Member of the British Columbia Legislative Assembly for Vancouver-Point Grey
- In office September 19, 1956 – August 12, 1962 Serving with Thomas Audley Bate (1953–1963) and Robert Bonner (1953–1963)
- Preceded by: Arthur Laing
- Succeeded by: Pat McGeer

Personal details
- Born: Buda Hosmer Jenkins June 10, 1894 Bellingham, Washington, United States
- Died: August 12, 1962 (aged 68) Vancouver, British Columbia, Canada
- Spouse: Donald Cameron Brown

= Buda Brown =

Canadian politician (1894–1962)

Buda Hosmer Brown (née Jenkins; June 10, 1894 - August 12, 1962) was a political figure in British Columbia. She represented Vancouver-Point Grey in the Legislative Assembly of British Columbia from 1956 to 1962 as a Social Credit member.

She was born in Bellingham, Washington, the daughter of William D. Jenkins, and later married Donald Cameron Brown.
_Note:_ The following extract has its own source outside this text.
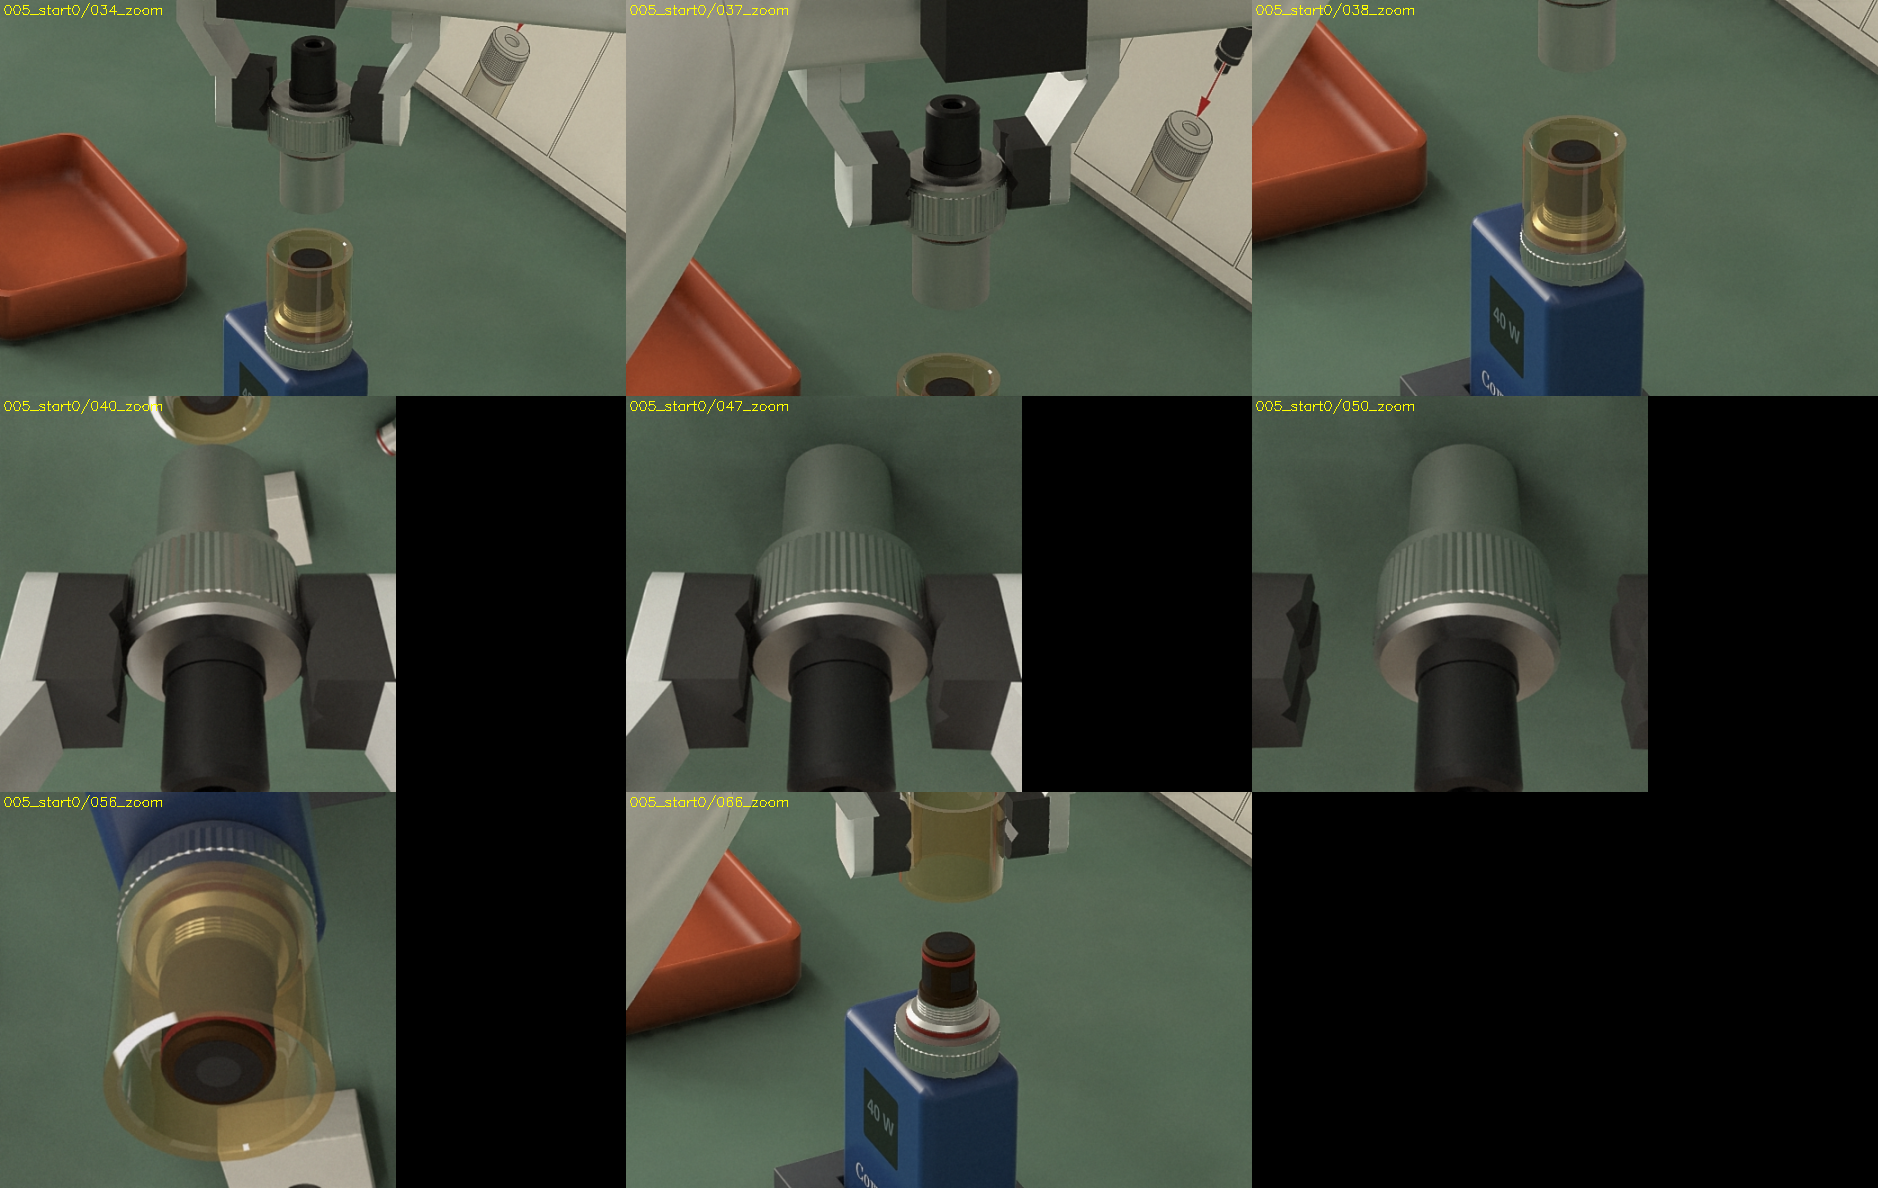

She served eight years as a Vancouver Parks commissioner. Brown ran unsuccessfully as a Progressive Conservative candidate in the federal riding of Vancouver—Burrard in 1953 before being elected to the provincial assembly as a member of the Social Credit party. Brown served in the provincial cabinet as minister without portfolio from November 28, 1960 to her death. She died in office at the age of 68.